Jorge purchased a home with a detached garage. In January 2017, Jorge converted the garage to use for his business building bird houses. He determined the value of the garage was $12,000, excluding the land. He sold the garage in December 2021 to a neighbor for $11,000. He is surprised that, even though he sold it at a loss, his return would show a gain. What is the best explanation for why Jorge had a gain? There is a mistake on Jorge's return. Jorge had a gain because the sales price was more than the basis after it was adjusted for depreciation "allowed or allowable." Jorge had a gain because he owned the property for less than 39 years. Jorge had a gain because this property was converted from personal use.

Respuesta :

Jorge had a gain because the sales price was more than the basis after it was adjusted for depreciation "allowed or allowable." When Jorge converted the garage to use for his business, the value of the garage became part of the basis for tax purposes. The basis is the amount used to determine gain or loss when selling a property.
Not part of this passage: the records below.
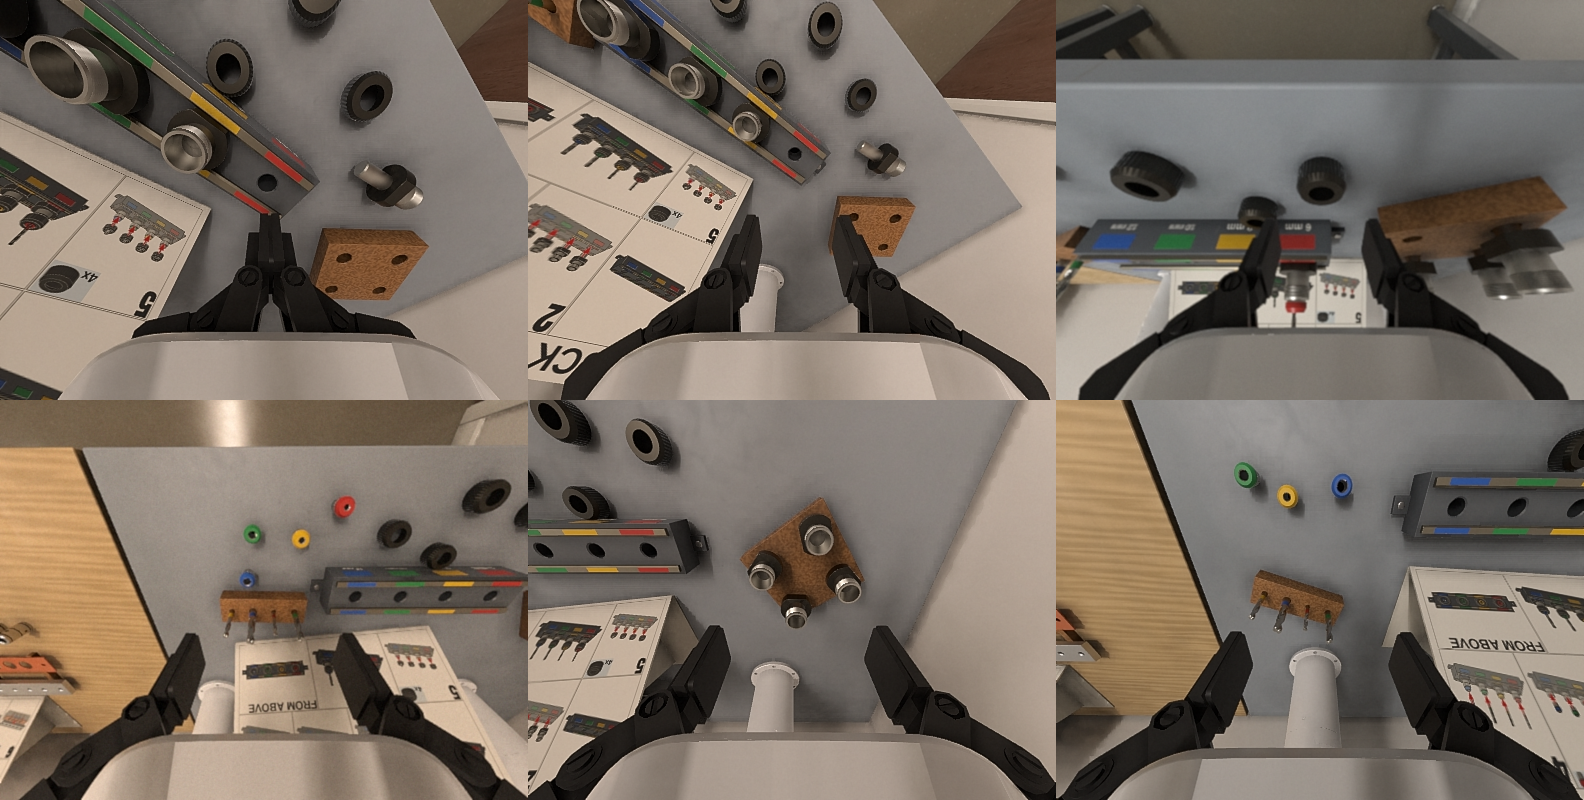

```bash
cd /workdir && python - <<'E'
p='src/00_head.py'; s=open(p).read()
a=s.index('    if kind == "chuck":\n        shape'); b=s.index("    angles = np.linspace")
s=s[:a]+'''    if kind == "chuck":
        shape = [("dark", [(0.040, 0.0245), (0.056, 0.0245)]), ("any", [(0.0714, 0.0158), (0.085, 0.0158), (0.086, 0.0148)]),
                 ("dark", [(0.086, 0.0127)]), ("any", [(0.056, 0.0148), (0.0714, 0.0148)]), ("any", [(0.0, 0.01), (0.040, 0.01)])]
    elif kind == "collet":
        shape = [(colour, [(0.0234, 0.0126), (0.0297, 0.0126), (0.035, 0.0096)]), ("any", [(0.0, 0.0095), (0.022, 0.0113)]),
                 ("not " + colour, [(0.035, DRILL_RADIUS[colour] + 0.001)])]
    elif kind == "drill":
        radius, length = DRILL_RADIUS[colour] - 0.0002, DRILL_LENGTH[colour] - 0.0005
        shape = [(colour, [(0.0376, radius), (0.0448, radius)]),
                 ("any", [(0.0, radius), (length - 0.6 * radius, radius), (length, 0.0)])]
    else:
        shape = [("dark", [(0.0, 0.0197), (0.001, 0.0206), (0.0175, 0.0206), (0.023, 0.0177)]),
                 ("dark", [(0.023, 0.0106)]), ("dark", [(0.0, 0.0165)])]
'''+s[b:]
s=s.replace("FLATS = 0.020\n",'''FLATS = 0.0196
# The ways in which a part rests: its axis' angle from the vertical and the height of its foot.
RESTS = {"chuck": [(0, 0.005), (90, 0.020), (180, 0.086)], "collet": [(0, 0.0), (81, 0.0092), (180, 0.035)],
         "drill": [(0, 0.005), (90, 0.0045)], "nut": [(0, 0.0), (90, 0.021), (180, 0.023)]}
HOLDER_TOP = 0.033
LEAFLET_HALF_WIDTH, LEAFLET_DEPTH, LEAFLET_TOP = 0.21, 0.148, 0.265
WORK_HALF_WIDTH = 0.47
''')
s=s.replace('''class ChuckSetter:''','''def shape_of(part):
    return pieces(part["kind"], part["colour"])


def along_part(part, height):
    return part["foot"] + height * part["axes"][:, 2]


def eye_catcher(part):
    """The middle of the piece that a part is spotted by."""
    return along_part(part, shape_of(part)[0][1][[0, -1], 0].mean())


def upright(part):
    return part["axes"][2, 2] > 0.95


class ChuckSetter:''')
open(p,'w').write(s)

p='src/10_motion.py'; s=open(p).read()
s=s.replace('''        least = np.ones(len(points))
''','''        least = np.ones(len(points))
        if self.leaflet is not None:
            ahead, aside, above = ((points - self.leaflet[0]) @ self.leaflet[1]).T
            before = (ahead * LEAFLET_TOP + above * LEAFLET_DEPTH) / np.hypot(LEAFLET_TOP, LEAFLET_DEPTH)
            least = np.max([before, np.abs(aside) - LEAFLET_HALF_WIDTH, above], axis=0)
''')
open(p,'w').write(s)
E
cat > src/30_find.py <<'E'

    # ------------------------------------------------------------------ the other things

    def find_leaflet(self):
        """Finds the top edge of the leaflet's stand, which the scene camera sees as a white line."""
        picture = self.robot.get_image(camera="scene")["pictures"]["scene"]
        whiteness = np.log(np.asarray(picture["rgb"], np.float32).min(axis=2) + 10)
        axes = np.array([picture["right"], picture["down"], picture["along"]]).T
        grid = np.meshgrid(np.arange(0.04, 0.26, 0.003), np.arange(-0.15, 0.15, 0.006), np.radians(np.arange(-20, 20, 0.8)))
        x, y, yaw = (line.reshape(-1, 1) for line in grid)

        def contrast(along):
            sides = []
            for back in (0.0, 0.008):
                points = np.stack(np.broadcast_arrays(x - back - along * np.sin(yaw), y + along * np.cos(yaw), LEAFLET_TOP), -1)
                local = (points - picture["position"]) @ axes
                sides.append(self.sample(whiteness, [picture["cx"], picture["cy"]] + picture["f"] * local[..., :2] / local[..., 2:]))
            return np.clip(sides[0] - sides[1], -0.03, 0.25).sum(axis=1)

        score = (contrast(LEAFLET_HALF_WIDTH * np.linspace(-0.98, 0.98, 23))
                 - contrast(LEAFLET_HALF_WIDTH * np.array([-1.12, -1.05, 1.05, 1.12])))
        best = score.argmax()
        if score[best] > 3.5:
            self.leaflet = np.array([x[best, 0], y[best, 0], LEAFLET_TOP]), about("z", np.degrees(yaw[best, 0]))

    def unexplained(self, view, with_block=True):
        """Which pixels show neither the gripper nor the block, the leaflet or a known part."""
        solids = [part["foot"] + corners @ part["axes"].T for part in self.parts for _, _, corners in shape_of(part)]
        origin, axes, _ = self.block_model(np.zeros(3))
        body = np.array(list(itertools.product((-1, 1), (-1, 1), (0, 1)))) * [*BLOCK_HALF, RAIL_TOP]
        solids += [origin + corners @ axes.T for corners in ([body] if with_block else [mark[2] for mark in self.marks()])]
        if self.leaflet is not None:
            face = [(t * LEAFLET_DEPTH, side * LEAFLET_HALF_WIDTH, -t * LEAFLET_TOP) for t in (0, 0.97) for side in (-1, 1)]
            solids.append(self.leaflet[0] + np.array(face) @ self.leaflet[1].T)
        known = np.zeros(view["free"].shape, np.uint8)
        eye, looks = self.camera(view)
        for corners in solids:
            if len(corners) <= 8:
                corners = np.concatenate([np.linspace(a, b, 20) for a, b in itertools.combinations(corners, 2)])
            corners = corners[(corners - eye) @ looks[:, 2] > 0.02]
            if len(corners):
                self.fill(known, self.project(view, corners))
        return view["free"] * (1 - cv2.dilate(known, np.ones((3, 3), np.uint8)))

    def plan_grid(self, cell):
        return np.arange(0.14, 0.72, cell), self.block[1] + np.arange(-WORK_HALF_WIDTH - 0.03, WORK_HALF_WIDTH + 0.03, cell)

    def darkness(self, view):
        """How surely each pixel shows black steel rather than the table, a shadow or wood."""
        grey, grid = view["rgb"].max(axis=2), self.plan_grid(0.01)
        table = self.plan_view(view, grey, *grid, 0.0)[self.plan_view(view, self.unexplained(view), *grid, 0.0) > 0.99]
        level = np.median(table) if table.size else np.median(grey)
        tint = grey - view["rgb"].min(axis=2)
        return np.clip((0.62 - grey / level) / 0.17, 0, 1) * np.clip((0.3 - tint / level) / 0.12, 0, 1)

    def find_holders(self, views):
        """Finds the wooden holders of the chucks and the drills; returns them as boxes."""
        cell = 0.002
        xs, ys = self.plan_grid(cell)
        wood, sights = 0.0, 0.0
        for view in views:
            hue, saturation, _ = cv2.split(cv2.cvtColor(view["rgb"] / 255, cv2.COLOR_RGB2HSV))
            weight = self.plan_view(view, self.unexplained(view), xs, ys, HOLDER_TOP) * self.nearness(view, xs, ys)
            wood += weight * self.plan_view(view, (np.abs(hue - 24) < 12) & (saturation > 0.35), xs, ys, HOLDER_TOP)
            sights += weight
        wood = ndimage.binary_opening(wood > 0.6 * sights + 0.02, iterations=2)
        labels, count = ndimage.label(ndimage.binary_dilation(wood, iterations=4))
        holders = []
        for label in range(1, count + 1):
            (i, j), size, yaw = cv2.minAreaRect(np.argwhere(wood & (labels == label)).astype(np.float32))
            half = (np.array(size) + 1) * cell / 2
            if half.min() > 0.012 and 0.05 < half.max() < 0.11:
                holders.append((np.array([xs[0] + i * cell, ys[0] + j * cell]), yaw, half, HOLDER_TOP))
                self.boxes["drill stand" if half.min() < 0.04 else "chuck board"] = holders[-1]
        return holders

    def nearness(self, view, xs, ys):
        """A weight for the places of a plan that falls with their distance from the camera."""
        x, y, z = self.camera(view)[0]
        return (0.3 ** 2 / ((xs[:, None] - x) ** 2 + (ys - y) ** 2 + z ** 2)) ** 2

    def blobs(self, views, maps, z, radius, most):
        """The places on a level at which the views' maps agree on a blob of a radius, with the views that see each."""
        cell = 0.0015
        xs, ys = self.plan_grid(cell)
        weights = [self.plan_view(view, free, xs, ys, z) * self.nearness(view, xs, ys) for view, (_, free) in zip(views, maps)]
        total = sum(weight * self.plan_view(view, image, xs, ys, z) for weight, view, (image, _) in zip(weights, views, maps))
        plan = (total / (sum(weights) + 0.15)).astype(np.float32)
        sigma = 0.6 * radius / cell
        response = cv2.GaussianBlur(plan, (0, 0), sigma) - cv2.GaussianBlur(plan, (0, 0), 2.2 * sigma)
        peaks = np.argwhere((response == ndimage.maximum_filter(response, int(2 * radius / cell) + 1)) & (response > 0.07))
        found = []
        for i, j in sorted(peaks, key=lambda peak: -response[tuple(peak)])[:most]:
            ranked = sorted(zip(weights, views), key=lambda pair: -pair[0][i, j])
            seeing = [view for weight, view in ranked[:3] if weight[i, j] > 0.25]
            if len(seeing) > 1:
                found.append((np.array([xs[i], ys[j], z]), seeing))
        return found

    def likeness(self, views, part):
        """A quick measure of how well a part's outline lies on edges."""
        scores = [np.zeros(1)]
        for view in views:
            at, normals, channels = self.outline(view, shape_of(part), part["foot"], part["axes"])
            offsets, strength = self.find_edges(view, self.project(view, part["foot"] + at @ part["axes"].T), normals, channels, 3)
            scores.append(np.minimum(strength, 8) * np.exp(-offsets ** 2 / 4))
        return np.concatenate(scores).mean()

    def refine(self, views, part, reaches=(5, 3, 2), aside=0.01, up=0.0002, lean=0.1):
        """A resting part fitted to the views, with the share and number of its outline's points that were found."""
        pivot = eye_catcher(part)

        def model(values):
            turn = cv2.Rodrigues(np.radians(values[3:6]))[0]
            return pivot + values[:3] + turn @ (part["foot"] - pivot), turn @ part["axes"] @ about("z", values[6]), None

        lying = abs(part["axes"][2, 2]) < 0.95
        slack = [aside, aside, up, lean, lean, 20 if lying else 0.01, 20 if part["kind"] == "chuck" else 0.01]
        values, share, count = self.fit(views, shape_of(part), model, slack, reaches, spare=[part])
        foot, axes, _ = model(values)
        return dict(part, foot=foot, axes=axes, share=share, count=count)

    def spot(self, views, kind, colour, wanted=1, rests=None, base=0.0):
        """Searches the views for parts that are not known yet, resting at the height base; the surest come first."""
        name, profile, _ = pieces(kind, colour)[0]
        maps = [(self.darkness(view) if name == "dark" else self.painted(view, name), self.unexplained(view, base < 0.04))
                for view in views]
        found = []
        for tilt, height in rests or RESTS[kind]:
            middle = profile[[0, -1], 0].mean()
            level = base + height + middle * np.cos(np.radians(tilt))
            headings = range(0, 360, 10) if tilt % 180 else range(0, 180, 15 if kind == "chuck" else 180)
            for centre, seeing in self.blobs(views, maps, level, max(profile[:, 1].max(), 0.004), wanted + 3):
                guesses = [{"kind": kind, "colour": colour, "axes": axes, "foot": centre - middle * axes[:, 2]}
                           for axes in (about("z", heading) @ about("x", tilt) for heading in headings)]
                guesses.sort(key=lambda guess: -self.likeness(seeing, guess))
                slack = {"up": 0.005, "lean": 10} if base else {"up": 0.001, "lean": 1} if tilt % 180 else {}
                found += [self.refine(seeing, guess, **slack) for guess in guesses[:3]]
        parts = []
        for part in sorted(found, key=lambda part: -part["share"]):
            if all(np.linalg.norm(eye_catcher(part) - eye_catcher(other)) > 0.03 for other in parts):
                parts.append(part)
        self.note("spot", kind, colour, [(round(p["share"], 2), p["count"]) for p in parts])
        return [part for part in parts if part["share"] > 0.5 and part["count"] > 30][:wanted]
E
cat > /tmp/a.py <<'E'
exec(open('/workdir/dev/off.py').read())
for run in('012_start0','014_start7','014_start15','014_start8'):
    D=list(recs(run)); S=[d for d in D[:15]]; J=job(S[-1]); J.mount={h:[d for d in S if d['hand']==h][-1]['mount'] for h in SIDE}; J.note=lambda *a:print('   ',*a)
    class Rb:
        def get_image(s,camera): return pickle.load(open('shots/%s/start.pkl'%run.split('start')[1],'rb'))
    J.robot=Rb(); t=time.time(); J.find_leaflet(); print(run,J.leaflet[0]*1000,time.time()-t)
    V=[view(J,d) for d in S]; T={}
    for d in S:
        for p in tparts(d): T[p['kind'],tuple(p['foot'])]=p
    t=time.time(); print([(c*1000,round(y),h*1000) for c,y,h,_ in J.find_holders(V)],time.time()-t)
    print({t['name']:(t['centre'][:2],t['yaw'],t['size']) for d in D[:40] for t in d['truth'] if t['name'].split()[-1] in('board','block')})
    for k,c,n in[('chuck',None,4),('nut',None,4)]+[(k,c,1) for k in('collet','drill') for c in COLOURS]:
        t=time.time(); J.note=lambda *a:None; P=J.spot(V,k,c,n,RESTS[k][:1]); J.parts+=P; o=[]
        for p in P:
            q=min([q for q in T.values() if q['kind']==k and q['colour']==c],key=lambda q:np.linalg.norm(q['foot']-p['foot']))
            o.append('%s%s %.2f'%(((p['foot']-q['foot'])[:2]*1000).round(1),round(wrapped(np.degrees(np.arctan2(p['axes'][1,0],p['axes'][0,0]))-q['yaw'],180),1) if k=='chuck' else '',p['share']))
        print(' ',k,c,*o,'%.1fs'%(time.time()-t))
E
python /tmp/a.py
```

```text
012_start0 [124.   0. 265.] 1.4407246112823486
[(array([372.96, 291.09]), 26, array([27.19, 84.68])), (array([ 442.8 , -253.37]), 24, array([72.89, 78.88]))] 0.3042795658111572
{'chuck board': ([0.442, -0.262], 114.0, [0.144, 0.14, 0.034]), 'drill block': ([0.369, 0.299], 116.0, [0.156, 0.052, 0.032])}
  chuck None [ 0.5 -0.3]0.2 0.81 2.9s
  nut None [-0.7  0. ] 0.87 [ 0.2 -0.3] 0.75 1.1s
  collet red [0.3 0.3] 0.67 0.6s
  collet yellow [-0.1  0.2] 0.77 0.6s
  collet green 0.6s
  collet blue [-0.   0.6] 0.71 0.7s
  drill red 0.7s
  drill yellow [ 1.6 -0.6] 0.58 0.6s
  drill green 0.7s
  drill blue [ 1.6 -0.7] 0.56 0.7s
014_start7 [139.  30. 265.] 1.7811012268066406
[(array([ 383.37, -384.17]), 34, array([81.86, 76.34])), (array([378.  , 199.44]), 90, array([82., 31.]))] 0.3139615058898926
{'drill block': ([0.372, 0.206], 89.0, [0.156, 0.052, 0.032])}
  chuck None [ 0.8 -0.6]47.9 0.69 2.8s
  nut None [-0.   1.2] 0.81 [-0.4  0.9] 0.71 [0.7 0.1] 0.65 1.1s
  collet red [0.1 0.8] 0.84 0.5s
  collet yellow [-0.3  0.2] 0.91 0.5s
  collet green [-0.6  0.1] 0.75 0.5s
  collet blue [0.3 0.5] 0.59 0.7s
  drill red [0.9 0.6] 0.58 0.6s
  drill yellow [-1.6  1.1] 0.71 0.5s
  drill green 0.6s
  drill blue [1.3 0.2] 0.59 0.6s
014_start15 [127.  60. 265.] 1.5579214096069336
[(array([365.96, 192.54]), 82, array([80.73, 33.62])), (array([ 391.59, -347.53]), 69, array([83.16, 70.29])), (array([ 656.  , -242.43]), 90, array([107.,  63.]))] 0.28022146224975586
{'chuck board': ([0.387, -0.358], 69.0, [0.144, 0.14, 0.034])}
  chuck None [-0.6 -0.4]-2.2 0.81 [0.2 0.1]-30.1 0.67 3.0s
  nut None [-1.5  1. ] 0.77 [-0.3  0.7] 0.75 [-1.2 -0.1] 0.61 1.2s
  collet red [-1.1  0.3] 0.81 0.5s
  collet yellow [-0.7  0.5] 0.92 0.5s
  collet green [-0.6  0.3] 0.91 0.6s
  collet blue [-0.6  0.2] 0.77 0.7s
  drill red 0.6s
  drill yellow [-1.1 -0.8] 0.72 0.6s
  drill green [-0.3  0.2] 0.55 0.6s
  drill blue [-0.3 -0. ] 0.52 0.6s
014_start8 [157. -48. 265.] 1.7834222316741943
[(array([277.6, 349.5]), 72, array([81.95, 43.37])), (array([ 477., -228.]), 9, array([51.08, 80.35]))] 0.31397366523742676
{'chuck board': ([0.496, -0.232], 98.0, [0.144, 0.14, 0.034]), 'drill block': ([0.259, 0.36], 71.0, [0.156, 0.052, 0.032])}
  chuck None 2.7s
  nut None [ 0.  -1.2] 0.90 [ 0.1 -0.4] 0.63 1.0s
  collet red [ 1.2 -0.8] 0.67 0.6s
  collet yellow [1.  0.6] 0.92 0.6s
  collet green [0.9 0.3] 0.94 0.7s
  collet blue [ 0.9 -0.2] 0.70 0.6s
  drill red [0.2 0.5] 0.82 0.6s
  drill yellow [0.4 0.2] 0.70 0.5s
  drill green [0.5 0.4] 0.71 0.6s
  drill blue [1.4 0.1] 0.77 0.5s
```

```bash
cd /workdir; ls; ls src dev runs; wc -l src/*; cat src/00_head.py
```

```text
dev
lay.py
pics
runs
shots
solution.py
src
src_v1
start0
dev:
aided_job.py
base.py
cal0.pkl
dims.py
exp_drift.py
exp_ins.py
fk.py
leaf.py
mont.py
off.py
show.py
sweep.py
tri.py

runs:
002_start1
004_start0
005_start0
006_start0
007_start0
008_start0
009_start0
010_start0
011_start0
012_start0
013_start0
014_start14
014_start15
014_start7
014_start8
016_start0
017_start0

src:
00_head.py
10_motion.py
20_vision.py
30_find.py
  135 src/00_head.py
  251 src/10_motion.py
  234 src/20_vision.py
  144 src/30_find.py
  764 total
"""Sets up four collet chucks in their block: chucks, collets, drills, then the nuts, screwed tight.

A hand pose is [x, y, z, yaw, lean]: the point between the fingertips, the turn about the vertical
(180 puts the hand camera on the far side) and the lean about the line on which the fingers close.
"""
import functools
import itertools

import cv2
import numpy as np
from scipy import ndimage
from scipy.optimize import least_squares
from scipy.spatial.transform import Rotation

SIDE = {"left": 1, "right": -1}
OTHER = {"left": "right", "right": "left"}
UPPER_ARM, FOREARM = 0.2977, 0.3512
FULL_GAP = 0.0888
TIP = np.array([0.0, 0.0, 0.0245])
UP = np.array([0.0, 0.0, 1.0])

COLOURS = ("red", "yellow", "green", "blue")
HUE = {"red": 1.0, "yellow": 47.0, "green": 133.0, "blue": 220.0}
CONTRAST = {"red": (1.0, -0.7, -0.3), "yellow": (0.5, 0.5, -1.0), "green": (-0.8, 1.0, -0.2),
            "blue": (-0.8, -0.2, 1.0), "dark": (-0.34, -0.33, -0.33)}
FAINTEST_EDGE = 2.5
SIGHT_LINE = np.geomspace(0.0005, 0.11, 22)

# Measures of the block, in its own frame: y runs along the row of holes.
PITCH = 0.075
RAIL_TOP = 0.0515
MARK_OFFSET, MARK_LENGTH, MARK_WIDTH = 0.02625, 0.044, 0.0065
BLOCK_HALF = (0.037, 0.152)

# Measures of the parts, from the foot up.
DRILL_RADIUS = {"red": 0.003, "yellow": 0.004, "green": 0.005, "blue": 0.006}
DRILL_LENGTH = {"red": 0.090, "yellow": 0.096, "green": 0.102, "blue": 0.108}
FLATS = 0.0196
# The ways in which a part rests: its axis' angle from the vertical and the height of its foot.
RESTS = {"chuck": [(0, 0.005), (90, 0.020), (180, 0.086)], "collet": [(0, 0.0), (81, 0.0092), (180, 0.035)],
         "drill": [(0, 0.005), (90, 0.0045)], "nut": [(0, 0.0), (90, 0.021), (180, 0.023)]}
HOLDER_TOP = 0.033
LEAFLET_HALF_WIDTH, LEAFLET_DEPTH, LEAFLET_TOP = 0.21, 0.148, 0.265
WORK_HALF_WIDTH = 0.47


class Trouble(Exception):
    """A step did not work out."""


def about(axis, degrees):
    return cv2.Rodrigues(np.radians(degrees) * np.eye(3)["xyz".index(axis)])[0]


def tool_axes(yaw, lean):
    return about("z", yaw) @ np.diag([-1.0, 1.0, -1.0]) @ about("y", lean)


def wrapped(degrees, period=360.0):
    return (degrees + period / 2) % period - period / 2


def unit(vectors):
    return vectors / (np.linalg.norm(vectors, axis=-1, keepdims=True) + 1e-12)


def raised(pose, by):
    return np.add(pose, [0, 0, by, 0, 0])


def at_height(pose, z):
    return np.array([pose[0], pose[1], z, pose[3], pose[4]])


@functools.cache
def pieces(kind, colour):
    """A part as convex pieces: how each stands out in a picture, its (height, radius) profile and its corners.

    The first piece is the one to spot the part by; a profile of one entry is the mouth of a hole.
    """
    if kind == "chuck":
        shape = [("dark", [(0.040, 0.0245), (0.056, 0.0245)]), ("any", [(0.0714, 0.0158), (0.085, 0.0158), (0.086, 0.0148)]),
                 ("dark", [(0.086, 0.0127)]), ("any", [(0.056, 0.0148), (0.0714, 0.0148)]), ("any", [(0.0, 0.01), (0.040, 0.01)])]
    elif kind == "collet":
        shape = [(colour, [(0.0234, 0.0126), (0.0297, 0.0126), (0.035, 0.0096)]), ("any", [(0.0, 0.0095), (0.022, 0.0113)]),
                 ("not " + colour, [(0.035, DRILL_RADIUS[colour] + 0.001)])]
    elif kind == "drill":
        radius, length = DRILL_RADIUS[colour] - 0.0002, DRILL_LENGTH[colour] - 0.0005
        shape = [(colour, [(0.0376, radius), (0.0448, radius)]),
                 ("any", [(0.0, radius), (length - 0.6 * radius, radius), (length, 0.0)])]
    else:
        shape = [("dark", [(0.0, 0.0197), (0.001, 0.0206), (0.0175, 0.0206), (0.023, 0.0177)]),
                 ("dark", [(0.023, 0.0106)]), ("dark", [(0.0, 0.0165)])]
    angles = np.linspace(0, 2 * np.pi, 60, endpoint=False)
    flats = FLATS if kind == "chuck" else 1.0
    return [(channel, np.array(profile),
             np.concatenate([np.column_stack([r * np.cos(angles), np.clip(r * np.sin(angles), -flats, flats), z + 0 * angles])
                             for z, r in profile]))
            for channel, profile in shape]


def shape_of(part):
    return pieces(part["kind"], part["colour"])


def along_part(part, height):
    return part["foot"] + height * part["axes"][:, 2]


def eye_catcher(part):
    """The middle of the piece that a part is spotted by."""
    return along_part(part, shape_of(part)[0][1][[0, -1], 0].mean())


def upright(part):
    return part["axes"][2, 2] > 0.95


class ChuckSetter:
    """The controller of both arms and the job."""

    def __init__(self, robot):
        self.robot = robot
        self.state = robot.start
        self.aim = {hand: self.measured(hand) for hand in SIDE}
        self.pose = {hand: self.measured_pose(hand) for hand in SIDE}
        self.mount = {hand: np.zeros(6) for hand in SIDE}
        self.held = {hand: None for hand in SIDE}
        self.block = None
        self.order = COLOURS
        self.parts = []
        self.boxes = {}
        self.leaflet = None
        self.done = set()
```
In this case, the basis of the garage was $12,000, excluding the land. However, Jorge was able to deduct depreciation expenses on the garage since he used it for his business. Depreciation is an annual deduction that accounts for the wear and tear of a property over time.

By the time Jorge sold the garage in December 2021, the adjusted basis (after deducting depreciation) may have been lower than the original $12,000. Therefore, even though he sold the garage for $11,000, the adjusted basis may have been lower, resulting in a gain.

It's important to note that Jorge had a gain for tax purposes, but he actually sold the garage at a loss. The gain is based on the adjusted basis for tax purposes, not the actual sale price.

To summarize, Jorge had a gain because the sales price was more than the adjusted basis after it was adjusted for depreciation "allowed or allowable." This is a common situation when converting a property from personal use to business use.